My research uses Graph Signal Processing and graph learning to combine measurements from different sensors, resolutions, and physical contexts—recovering information that a single modality cannot reliably provide alone.
Pixels or measurements become graph nodes; edges encode spatial, terrain, spectral, temporal, or sensor-derived relationships. This representation supports reconstruction on irregular domains, the incorporation of ancillary variables, and the preservation of local structure.
My remote-sensing research combines data from NASA's Soil Moisture Active Passive (SMAP) mission, MODIS products, and Global Navigation Satellite System Reflectometry (GNSS-R) measurements from the SMAP reflectometer with terrain elevation, land-surface temperature, vegetation optical depth, and vegetation water content. The work addresses coarse resolution, missing observations, and mismatched spatial scales, with validation against in-situ measurements at calibration sites across the United States.

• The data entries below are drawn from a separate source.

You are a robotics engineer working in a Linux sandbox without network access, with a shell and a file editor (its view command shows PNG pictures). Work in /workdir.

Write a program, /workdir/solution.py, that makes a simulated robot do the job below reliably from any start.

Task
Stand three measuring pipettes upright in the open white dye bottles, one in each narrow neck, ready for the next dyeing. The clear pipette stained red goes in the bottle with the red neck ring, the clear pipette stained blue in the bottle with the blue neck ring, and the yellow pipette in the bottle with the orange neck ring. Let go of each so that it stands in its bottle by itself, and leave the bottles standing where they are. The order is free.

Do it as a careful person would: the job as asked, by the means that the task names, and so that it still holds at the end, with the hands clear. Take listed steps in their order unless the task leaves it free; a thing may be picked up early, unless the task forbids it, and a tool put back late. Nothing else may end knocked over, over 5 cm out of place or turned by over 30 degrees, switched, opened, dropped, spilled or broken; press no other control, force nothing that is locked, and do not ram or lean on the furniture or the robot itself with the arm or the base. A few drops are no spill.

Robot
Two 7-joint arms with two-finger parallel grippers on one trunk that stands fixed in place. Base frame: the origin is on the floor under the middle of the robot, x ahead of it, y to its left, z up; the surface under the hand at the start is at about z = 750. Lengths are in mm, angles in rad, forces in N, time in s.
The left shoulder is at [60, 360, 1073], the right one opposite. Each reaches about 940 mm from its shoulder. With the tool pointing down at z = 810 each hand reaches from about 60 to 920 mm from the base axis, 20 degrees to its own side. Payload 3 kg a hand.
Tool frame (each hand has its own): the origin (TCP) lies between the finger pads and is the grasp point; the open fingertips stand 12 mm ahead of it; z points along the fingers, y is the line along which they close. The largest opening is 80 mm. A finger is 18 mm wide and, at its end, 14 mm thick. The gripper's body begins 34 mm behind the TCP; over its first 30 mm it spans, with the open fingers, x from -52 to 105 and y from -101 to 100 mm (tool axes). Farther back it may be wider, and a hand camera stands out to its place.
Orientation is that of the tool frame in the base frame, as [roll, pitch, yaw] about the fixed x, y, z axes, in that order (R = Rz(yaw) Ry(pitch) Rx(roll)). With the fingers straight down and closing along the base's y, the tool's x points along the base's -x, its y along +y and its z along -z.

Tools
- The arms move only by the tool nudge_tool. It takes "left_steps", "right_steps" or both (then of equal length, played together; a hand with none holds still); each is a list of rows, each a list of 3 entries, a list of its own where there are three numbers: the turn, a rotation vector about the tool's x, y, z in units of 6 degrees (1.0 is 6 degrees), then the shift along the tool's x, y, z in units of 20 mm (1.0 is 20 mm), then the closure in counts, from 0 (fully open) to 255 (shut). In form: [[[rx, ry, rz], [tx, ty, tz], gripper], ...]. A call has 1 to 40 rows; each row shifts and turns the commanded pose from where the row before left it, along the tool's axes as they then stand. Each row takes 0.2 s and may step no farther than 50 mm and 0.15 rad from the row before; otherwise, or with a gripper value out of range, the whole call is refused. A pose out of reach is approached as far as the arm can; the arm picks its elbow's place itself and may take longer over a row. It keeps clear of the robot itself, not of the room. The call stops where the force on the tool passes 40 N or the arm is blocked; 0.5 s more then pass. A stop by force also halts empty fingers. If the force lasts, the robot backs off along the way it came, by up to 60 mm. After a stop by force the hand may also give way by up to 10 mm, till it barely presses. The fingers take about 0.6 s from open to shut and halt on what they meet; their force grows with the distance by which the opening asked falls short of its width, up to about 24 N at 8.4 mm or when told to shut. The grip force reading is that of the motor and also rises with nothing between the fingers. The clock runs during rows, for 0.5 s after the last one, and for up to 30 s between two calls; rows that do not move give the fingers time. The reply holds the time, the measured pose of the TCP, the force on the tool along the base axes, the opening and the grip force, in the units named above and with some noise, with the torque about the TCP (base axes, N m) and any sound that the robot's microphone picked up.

Established a GSP reconstruction framework in which high-resolution ancillary data define graph relationships for improving coarse remote-sensing observations.
Extended the framework with data-fitting, structural-model, and graph-smoothness terms to integrate soil moisture, temperature, vegetation, and terrain information while maintaining physical consistency.
Introduced a GCN framework that learns edge relationships from multimodal features and transfers them to unseen geographic regions when ancillary data are available.